This is not the only case we have of houses in which blankets have been removed at night. They are usually pulled off rudely and without warning. A Clarke's Harbour ghost seems to have been given to tidy habits. Here Miss Beth McNintch was sleeping in a room where an older woman had died two years before. Up to that time all had been quiet here. This night however she had her cat at the foot of the bed. “It was daylight, about eight o'clock in the morning, and suddenly the clothes were pulled off and folded over evenly as though in pleats. They went all the way to the foot of the bed and at this moment the cat jumped and fled from the room.” This was not repeated because she made no attempt to sleep again, unlike the father of my New Brunswick singer Mr. Dornan, who was sleeping many years ago in a New York house. He was wakened with a heavy weight on his chest; then the bedclothes were pulled down. He pulled them up and went back to sleep only to have them pulled down again, this time to his feet. Now fully awake, once more he pulled them up, and had a good grip on them. He held them as tightly as he could, but they were jerked away and he was left completely uncovered. He asked who was there but received no answer so he swore at the unseen intruder, also without any response.
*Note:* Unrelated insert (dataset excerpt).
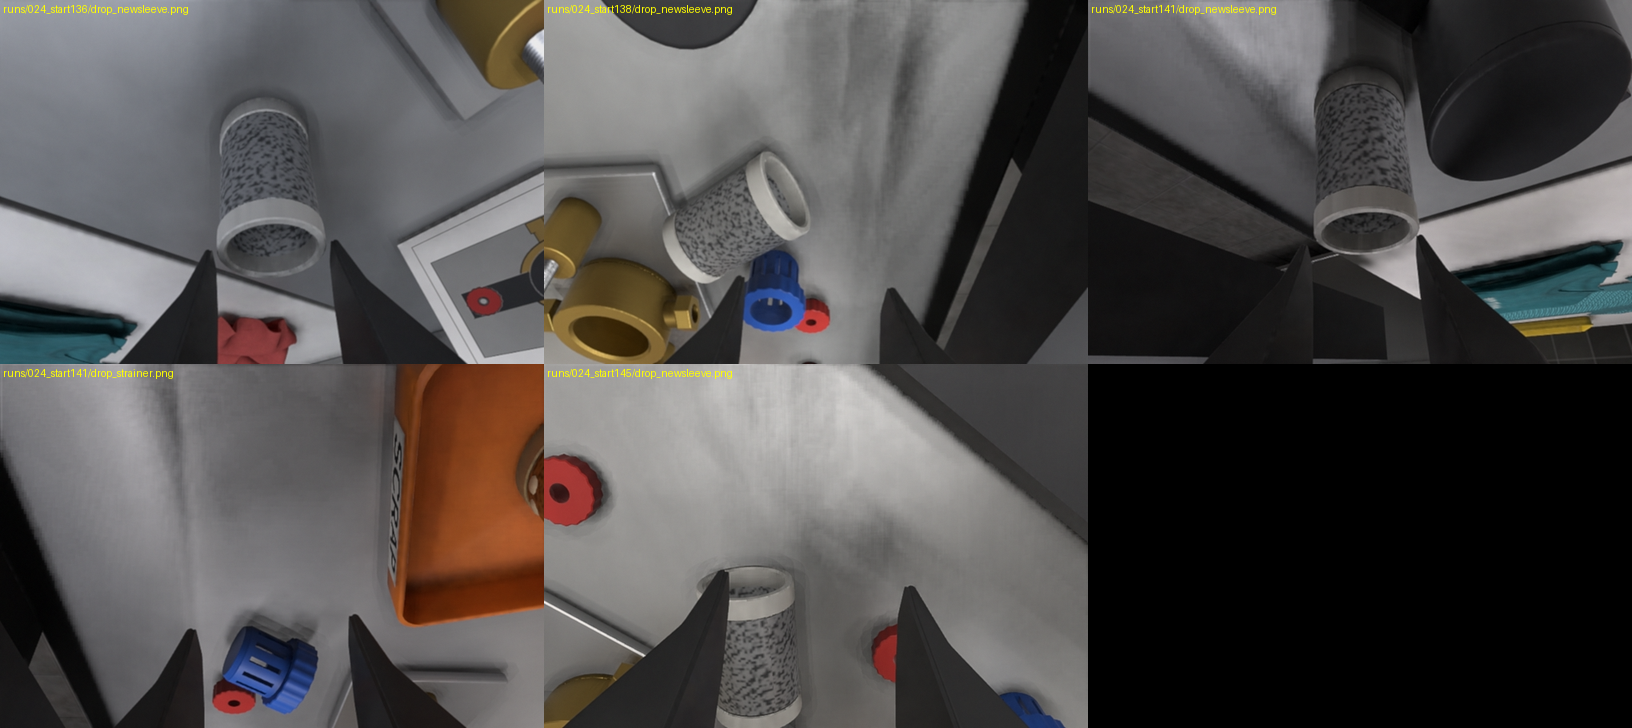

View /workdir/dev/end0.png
He never slept there again, and he said it was his one encounter with the supernatural.

The story is told of a man who taught school in Antigonish and who roomed a short distance from the town. In this house the lights would flicker and go out, the bedclothes were lifted above the bed, and the bed would shake. He said nothing to the people who owned the house, but he found a room elsewhere and left. Eventually he told some of his friends about it and they thought it very funny. They dared him to go back, so he did. The owners were delighted and probably wondered why he had left and then returned. By this time the ghostly visitant had retired and nothing more occurred.

Another house with a history of bedclothes being removed was at South Uniacke. This was a big two-and-a-half-storied flat roofed house that used to be a tavern, and a woman is said to have been killed there after a fight. “At night we would hear a rumbling. There was a winding stairs in that house that went all the way to the roof and there was a nice place up there to sit. When we first moved there we would hear a noise on the roof and go up to investigate but, by the time we got there, the noise would be downstairs. It sounded like a barrel going bumpety bump when it was downstairs, but like cats when it was on the roof. The light in our room would go out and there'd be nothing wrong with it, and once, when I was there alone, the door opened and shut.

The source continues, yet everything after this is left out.